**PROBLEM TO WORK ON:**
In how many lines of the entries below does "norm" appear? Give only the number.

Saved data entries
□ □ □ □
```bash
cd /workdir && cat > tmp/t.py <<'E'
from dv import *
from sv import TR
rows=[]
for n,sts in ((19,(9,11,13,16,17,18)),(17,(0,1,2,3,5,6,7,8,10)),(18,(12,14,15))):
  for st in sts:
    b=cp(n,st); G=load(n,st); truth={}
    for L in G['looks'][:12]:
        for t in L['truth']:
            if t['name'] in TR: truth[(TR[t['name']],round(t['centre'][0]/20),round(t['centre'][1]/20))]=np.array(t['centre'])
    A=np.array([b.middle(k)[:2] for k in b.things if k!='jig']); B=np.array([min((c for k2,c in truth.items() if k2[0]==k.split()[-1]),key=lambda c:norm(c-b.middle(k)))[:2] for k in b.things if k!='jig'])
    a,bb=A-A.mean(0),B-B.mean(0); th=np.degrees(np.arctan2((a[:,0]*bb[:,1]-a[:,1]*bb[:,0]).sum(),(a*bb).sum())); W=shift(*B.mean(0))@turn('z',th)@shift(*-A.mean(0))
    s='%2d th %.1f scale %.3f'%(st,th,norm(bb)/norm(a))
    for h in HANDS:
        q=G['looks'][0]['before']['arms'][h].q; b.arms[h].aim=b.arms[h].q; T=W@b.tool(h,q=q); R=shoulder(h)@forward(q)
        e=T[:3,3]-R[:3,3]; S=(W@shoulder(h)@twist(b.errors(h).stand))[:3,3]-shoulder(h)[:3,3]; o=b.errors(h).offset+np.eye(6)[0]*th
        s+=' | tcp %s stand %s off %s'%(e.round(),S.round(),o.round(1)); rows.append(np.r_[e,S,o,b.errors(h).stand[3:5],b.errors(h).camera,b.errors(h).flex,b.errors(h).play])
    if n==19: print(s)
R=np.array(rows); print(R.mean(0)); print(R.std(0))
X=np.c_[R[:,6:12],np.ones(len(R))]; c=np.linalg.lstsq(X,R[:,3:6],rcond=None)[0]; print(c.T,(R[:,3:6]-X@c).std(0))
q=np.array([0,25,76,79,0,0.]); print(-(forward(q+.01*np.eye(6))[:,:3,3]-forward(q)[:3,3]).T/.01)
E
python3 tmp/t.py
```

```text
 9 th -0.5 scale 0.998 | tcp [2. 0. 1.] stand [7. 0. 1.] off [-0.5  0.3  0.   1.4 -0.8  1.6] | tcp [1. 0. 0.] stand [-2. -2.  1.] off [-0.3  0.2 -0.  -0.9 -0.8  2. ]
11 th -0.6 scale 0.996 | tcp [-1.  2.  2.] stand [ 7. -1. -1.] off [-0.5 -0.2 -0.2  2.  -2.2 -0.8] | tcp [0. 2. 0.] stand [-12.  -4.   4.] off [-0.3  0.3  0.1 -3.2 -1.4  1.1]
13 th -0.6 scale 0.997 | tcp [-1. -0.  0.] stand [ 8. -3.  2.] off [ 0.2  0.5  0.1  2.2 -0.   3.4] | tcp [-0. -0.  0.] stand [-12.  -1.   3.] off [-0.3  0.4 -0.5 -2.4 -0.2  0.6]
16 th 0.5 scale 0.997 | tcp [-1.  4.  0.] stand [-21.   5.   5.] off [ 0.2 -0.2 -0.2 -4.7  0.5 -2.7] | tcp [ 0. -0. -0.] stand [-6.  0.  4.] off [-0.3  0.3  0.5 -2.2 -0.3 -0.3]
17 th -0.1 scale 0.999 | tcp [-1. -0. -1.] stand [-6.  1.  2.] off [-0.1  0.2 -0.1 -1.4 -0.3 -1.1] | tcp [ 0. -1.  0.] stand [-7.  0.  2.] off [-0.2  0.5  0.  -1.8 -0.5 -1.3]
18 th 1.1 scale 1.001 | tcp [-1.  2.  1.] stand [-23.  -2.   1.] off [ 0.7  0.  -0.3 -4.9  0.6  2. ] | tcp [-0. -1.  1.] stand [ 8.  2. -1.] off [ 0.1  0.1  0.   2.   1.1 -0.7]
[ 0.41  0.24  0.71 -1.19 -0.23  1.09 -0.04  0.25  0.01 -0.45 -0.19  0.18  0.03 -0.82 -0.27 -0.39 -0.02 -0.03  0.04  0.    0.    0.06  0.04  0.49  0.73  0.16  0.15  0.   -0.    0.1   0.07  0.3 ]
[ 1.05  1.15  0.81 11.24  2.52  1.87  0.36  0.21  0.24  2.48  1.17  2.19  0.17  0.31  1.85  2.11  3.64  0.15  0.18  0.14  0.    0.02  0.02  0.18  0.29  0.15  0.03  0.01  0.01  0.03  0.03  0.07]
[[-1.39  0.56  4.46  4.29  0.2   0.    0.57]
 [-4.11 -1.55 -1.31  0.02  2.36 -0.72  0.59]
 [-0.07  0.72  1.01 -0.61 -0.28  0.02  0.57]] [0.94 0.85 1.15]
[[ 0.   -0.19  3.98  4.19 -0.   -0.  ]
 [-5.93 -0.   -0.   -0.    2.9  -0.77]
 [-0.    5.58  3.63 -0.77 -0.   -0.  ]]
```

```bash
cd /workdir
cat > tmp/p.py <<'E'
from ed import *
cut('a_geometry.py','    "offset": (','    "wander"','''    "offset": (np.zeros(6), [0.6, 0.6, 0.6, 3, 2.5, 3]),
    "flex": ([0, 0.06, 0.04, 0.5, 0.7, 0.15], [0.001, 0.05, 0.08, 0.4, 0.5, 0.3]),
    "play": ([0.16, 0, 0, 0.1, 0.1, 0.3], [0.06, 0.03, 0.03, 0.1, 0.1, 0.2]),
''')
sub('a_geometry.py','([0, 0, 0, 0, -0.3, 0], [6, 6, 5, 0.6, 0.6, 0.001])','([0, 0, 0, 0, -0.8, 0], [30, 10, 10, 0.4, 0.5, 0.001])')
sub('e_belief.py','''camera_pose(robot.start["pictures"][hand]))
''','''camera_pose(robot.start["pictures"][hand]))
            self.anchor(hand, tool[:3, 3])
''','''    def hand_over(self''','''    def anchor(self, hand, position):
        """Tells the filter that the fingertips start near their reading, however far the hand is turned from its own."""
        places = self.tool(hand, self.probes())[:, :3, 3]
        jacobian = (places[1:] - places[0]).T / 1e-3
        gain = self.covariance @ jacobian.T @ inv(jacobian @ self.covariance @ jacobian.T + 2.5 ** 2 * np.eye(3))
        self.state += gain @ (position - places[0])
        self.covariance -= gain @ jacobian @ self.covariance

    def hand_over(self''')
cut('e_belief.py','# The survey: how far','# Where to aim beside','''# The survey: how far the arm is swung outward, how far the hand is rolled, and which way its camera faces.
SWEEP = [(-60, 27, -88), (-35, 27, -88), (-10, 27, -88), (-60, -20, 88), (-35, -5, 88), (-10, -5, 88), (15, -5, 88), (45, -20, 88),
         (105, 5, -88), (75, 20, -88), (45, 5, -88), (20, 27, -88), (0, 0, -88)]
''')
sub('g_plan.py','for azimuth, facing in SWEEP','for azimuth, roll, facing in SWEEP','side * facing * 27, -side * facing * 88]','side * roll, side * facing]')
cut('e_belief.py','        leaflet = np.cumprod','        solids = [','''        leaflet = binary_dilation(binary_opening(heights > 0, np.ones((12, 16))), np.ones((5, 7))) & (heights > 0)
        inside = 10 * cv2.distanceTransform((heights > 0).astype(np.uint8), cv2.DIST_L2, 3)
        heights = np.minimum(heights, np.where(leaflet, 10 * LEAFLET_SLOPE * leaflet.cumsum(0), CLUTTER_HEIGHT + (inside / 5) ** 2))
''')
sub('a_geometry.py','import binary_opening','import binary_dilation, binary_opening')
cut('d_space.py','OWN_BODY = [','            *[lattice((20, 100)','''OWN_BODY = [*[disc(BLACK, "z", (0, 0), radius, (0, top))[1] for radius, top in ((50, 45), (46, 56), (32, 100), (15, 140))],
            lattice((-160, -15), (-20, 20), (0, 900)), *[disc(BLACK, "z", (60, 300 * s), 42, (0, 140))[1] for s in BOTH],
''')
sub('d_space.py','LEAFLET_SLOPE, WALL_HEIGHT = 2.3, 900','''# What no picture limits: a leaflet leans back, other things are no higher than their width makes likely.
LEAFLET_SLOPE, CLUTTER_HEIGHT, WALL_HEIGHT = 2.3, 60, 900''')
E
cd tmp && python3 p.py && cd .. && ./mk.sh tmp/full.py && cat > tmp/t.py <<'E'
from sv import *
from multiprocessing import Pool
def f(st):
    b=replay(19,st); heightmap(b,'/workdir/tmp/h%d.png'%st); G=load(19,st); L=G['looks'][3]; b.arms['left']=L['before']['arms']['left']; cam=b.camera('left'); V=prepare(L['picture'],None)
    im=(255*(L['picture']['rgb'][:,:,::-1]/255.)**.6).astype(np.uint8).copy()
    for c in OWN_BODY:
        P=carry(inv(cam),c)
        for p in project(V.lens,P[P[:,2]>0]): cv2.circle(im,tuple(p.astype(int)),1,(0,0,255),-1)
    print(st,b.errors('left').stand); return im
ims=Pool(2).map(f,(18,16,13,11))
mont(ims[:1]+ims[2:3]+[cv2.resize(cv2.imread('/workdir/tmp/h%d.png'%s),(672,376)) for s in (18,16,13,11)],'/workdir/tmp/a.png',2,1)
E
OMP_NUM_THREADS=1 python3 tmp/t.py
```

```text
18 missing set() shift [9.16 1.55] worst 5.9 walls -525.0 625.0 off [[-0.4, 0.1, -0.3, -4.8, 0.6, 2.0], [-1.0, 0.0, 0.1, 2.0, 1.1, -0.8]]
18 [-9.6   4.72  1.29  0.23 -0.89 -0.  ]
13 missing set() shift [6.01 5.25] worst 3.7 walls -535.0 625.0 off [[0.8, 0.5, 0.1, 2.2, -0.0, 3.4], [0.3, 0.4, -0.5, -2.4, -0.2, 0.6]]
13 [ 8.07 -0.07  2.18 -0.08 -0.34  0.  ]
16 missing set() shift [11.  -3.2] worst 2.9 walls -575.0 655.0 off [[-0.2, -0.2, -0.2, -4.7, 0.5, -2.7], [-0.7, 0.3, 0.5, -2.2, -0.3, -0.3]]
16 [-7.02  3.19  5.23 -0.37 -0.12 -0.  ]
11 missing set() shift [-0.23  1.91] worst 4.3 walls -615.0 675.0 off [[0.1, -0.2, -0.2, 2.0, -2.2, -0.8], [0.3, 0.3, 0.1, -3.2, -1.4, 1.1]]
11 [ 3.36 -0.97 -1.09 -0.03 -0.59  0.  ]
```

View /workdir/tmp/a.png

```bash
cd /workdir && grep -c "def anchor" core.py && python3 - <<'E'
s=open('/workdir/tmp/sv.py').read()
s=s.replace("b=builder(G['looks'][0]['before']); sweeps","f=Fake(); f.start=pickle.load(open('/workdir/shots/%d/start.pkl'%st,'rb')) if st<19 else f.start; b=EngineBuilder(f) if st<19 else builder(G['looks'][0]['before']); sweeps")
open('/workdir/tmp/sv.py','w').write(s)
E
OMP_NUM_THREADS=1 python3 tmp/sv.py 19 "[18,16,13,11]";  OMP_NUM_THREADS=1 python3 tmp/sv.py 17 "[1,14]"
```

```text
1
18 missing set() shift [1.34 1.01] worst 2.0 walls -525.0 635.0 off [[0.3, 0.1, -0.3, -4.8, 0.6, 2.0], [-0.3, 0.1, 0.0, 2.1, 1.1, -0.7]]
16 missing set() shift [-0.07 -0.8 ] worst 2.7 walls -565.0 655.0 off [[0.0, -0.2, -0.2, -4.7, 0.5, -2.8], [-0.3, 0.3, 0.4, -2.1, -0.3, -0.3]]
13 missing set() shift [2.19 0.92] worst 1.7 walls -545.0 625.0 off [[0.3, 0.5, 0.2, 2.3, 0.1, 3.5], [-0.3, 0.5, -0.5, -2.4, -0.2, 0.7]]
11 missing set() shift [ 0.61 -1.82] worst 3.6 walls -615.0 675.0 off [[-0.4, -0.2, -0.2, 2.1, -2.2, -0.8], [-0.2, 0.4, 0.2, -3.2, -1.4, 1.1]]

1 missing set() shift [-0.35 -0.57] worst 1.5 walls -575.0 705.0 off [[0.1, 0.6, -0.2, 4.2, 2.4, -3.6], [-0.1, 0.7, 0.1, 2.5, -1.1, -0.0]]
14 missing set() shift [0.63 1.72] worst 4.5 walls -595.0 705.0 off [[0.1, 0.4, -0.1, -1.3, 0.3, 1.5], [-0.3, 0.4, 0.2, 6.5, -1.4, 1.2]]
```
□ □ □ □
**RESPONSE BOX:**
2